Lanyard continued to apply the scented water with a lavish hand. In time the woman shuddered, sighed profoundly, and looked up with a witless stare.

Man is measurably a creature of gestures stereotyped when the world was young: Lanyard patted the woman's hand as one might comfort an abused child. "It is all right now, Liane," he said in a reassuring voice. "Rest tranquilly. You will soon be yourself again. But wait: I will find you a drink."

She said nothing, her look continued cloudy; but the dazed eyes followed him as he got up and cast about for a glass of water.

But then he remembered Dupont, and decided that Liane could wait another minute while he made it impossible for the Apache to do more mischief.

He moved round the chaise-longue and paused, looking down thoughtfully. Since his fall Dupont had made neither moan nor stir. No crescent irides showed beneath the half-shut lids. He was so motionless, he seemed scarcely to breathe. Lanyard dug the toe of a boot into his ribs none too gently, but without satisfaction of any doubts. The fellow gave no sign of sensibility, but lay utterly relaxed, with the look of one dead.

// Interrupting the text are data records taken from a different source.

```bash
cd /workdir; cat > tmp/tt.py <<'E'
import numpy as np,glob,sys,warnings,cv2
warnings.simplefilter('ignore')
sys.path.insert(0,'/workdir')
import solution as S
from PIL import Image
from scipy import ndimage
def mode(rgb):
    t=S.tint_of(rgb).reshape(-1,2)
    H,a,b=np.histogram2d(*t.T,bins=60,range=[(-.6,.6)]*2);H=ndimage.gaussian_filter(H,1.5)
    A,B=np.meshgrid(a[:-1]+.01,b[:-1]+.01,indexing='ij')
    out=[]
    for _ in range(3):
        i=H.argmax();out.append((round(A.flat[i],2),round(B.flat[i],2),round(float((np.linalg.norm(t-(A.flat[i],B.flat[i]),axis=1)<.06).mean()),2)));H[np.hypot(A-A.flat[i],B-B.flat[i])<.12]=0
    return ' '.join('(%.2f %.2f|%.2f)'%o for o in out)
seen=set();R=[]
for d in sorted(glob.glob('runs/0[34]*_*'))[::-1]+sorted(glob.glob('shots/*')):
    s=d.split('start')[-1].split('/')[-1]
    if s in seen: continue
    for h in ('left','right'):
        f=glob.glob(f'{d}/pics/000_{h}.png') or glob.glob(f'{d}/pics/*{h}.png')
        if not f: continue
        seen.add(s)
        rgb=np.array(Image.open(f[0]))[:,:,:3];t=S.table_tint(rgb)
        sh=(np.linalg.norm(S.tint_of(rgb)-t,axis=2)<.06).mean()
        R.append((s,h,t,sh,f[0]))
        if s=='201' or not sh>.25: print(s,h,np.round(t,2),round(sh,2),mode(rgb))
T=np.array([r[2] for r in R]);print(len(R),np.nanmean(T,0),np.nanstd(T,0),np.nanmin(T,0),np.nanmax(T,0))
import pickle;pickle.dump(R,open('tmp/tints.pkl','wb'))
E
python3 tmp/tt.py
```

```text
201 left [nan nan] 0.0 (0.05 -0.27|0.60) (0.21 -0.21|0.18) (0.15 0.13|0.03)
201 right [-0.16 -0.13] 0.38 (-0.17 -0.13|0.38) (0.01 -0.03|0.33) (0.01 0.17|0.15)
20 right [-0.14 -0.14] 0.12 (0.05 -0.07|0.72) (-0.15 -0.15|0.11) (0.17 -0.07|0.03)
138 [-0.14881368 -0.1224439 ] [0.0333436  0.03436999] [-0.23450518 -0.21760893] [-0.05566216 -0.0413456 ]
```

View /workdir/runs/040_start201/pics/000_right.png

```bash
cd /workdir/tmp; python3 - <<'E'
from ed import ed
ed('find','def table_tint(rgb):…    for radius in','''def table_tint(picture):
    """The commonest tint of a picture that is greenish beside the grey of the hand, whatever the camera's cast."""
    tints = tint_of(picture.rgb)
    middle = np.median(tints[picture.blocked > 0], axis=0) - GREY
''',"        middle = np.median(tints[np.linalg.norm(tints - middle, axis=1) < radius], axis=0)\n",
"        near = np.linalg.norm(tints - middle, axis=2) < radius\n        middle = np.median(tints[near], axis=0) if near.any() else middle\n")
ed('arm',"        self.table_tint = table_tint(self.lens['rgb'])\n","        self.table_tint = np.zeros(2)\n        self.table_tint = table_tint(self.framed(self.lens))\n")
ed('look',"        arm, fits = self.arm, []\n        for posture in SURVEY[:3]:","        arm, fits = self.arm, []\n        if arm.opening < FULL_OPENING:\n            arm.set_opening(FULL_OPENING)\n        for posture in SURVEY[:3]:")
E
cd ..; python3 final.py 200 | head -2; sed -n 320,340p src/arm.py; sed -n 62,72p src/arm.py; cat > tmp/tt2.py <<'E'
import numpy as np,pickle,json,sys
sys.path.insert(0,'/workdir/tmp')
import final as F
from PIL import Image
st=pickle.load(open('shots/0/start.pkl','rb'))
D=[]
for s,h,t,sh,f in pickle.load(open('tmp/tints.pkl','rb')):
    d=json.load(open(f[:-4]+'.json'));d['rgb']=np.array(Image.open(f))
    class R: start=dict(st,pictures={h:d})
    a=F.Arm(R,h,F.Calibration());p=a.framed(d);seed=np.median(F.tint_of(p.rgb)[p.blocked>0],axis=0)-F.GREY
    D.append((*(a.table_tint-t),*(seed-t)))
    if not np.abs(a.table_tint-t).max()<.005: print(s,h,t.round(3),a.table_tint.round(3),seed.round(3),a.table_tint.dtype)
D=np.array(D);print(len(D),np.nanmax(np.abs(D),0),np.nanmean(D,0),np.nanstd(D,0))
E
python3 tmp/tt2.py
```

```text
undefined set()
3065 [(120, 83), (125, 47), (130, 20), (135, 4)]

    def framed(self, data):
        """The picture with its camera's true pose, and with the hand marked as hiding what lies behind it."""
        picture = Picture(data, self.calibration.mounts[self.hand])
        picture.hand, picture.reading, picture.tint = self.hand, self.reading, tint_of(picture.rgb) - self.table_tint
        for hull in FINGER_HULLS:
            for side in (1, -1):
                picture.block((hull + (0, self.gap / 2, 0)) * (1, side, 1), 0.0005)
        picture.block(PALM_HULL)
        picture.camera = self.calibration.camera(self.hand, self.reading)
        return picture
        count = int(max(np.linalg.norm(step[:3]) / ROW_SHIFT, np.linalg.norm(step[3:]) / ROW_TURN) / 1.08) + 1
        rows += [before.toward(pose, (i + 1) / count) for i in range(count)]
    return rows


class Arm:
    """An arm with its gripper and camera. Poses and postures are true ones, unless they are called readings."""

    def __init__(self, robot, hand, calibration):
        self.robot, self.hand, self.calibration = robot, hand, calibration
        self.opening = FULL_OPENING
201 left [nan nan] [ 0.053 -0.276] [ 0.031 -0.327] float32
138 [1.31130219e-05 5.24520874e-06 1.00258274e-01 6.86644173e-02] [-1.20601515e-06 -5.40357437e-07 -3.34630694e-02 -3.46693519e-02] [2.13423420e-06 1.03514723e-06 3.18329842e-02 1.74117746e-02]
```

Lanyard frowned uneasily. He had seen men drop dead from blows less powerful than his, and though this one had well earned a death swift and merciless, Lanyard experienced a twinge of horror at the thought. Often enough it had been his lot in times of peace and war to be forced to fight for life, and more than once to kill in defence of it; but that had never happened, never could happen, without his suffering the bitterest regret. Even now, in the case of this bloody-handed butcher, this ruthless garroter....

Dropping to his knees, Lanyard bent over the body to search for symptoms of animation. He perceived them instantly. With inconceivable suddenness Dupont demonstrated that he was very much alive. An arm like the flexible limb of a tree wound itself affectionately round Lanyard's neck, clipped his head to Dupont's yearning bosom, ground his face into the flannel folds of a foul-scented shirt. Simultaneously the huge body heaved prodigiously, and after a brief interval of fantastic floppings, like a young mountain fell on top of Lanyard.

But that was the full measure of Dupont's success in this stratagem. If hopelessly victimized and taken by surprise, Lanyard should have been better remembered by the man who had fought him at Montpellier-le-Vieux and again, with others assisting, on the road to Nant; though it is quite possible, of course, that Dupont failed to recognise his ancient enemy in clean-shaven Monsieur Paul Martin of the damp and bedraggled evening clothes.

However that may have been, in the question of brute courage Dupont had yet to prove lacking. His every instinct was an Apache's: left to himself he would strike always from behind, and run like a cur to cover. But cornered, or exasperated by opposition to his vast powers--something which he seemed quite unable to understand--he could fight like a maniac. He was hardly better now, when he found himself thrown off and attacked in turn at a time when he believed his antagonist to be pinned down, helpless, at the mercy of the weapon for which he was fumbling. And the murderous fury which animated him then more than made up for want of science, cool-headedness and imagination.

They fought for their most deeply-rooted passions, he to kill, Lanyard to live, Dupont to batter Lanyard into conceding a moment of respite in which a weapon might be used, Lanyard to prevent that very thing from happening. Even as animals in a pit they fought, now on their knees straining each to break the other's hold, now wallowing together on the floor, now on their feet, slogging like bruisers of the old school.